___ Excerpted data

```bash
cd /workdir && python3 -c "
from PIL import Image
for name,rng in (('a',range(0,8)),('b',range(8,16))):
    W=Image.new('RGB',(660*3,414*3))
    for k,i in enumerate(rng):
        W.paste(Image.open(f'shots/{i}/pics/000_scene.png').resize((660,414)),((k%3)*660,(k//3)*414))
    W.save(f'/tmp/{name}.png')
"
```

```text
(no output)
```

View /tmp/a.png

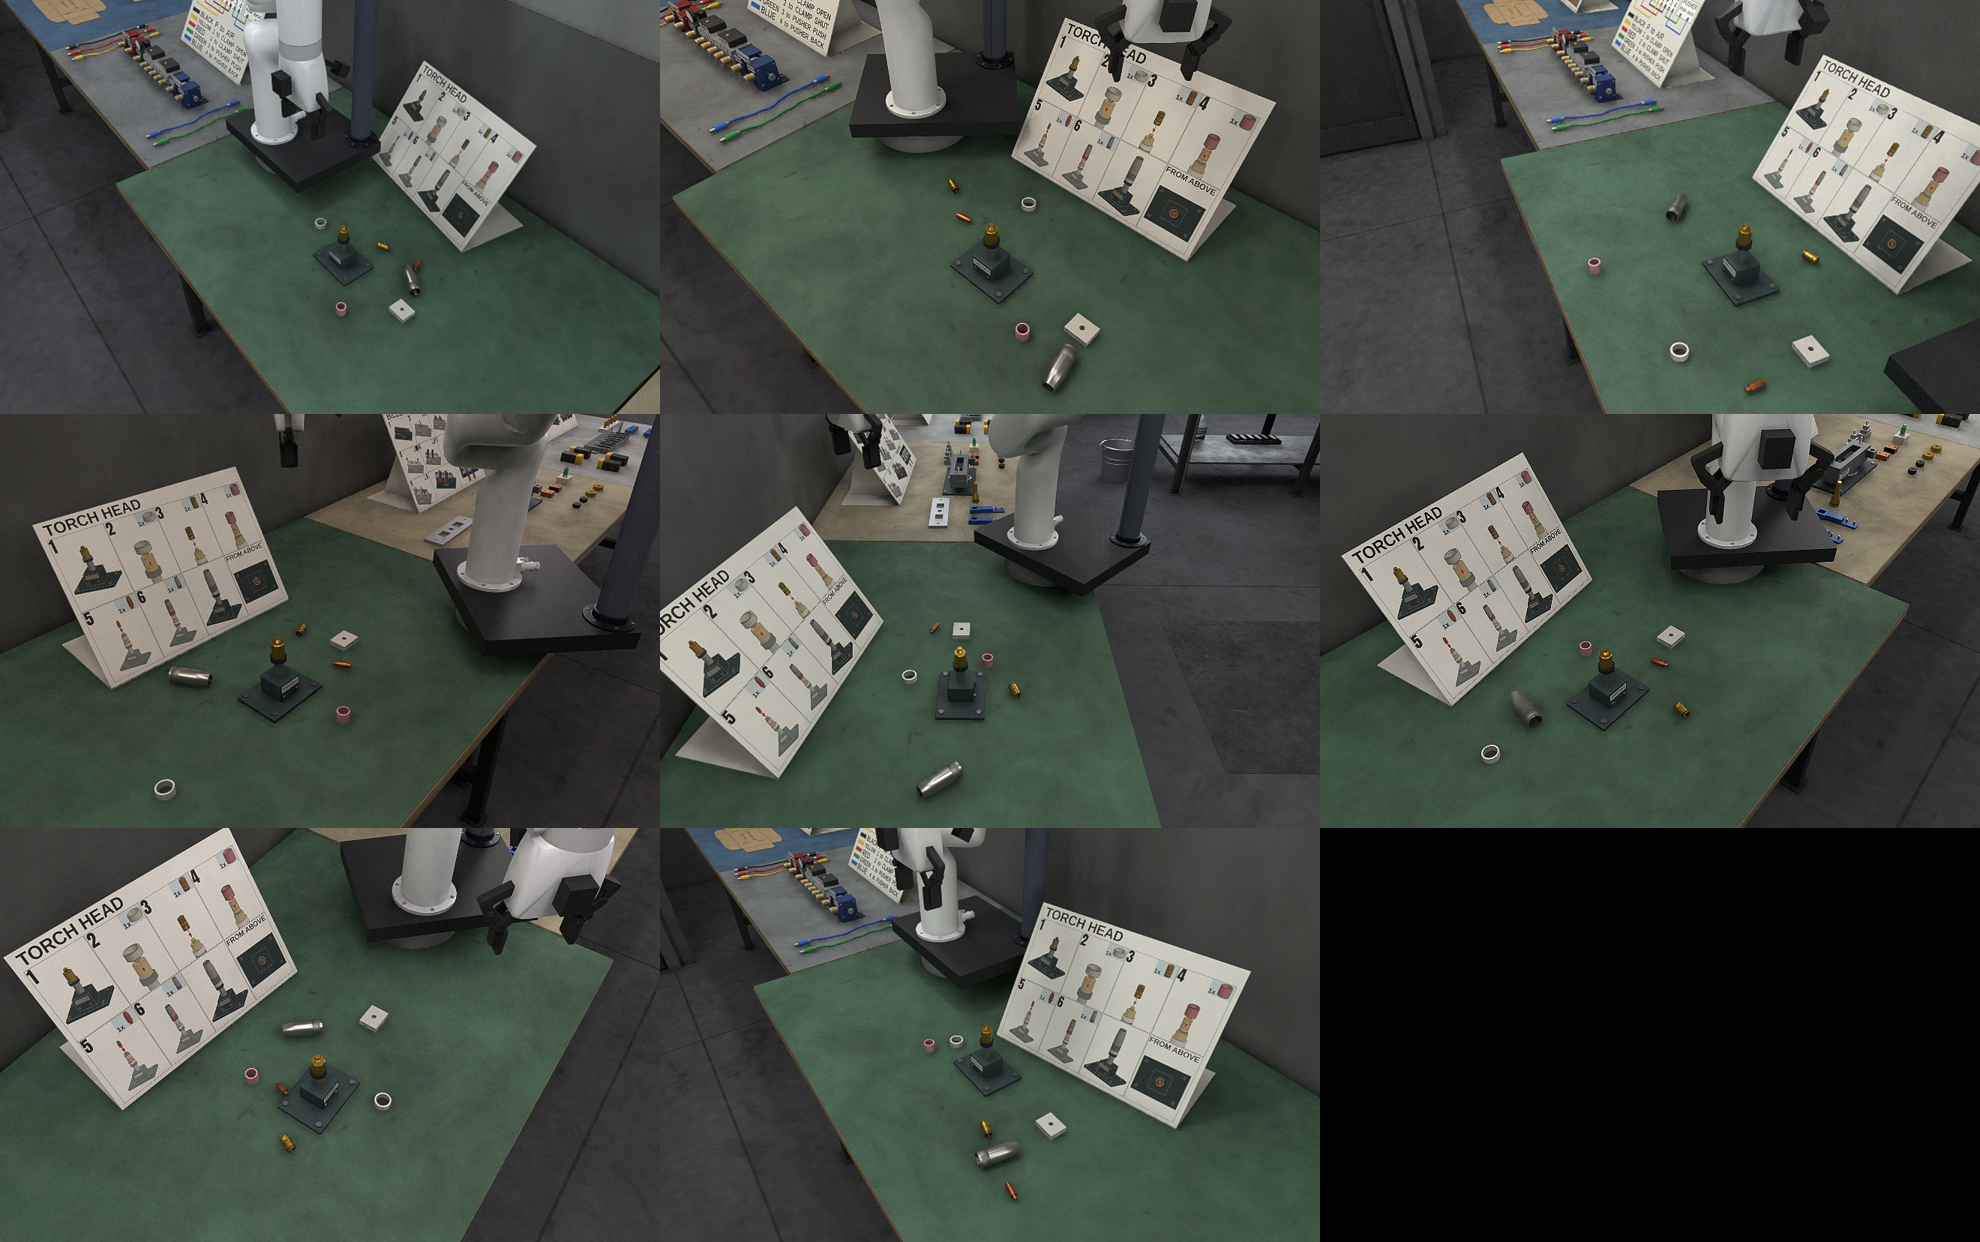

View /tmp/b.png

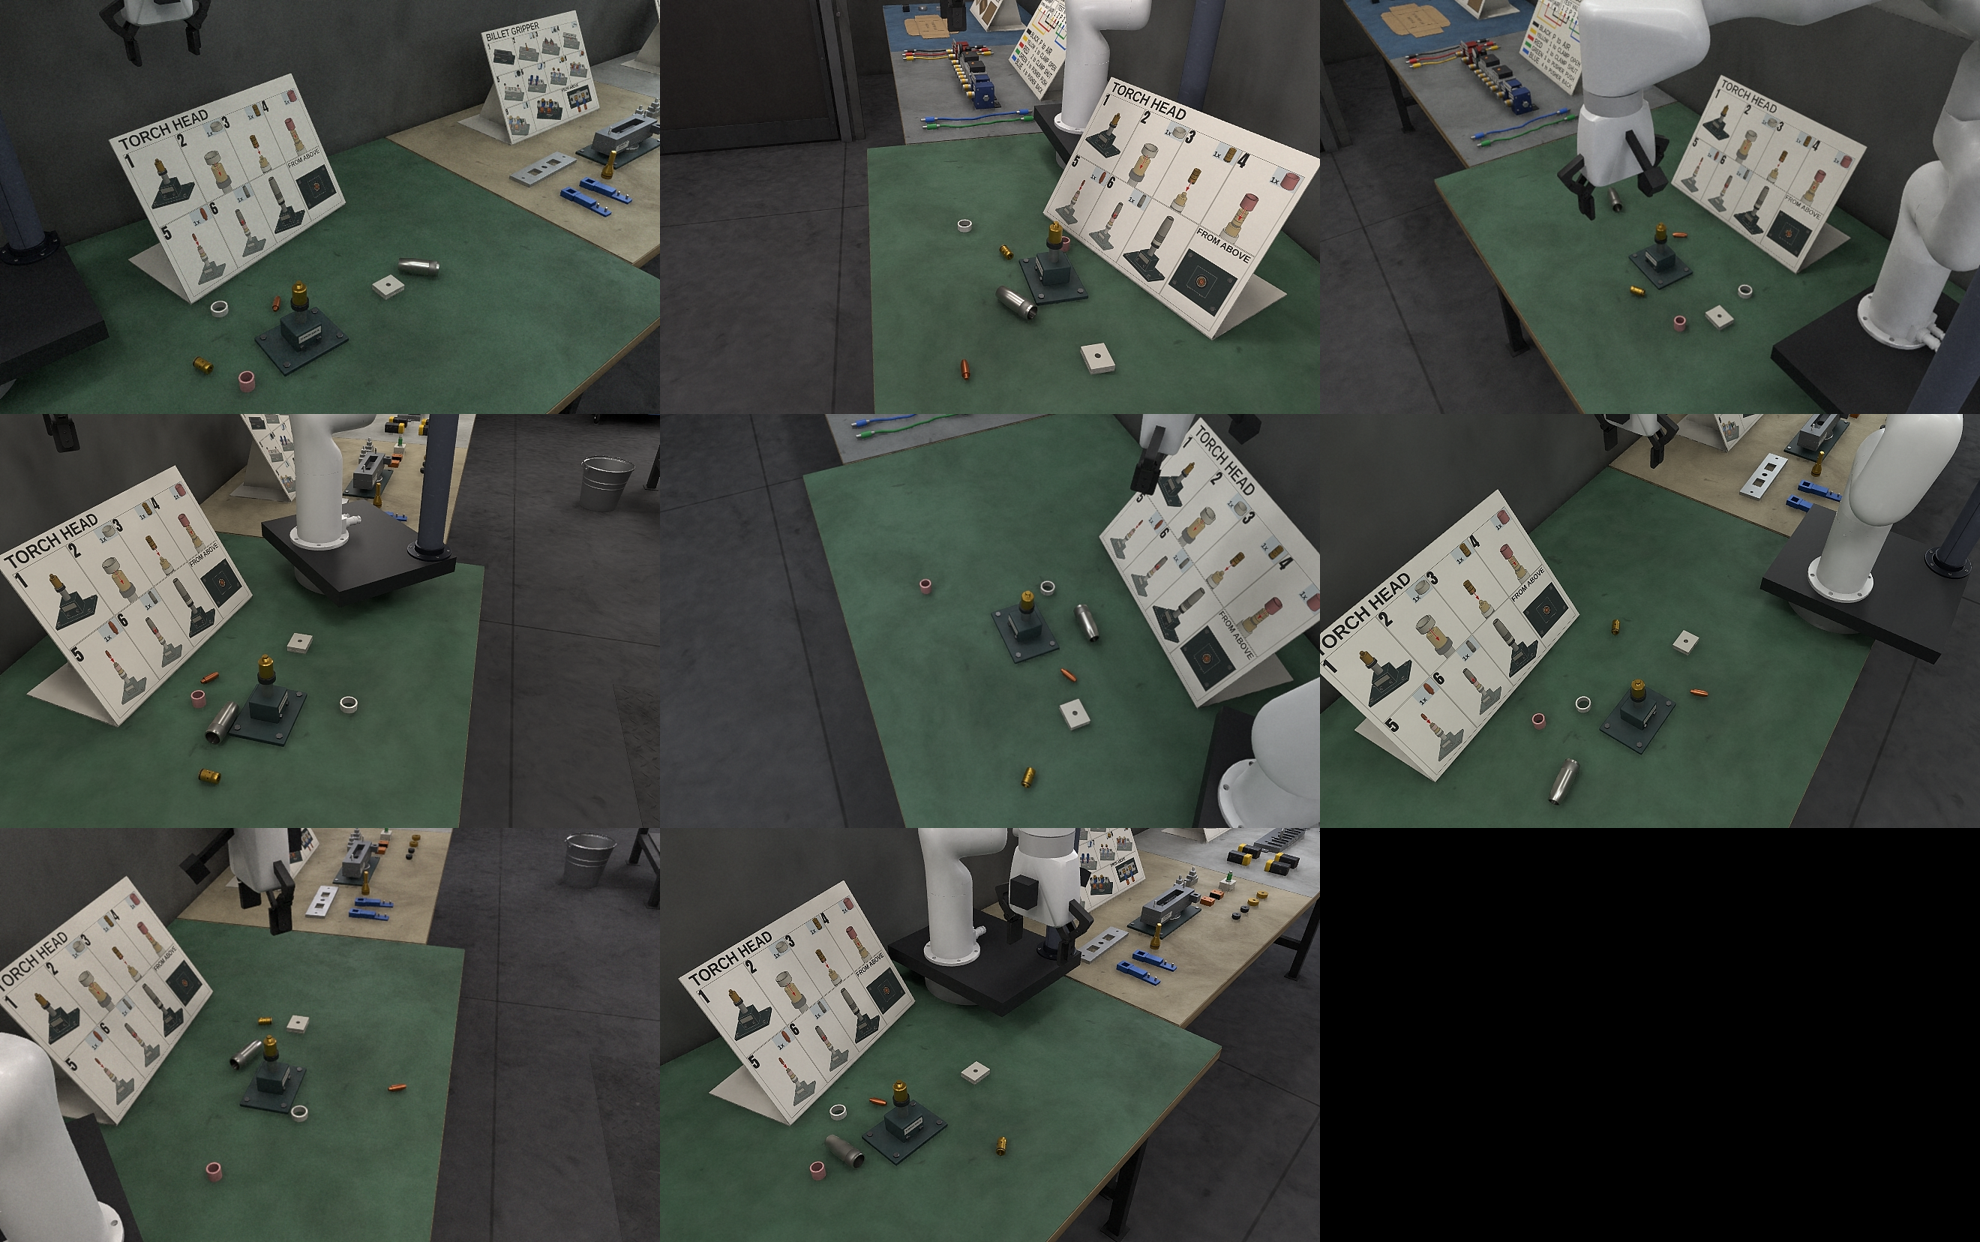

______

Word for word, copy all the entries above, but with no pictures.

```bash
cd /workdir && python3 -c "
from PIL import Image
for name,rng in (('a',range(0,8)),('b',range(8,16))):
    W=Image.new('RGB',(660*3,414*3))
    for k,i in enumerate(rng):
        W.paste(Image.open(f'shots/{i}/pics/000_scene.png').resize((660,414)),((k%3)*660,(k//3)*414))
    W.save(f'/tmp/{name}.png')
"
```

```text
(no output)
```

View /tmp/a.png


View /tmp/b.png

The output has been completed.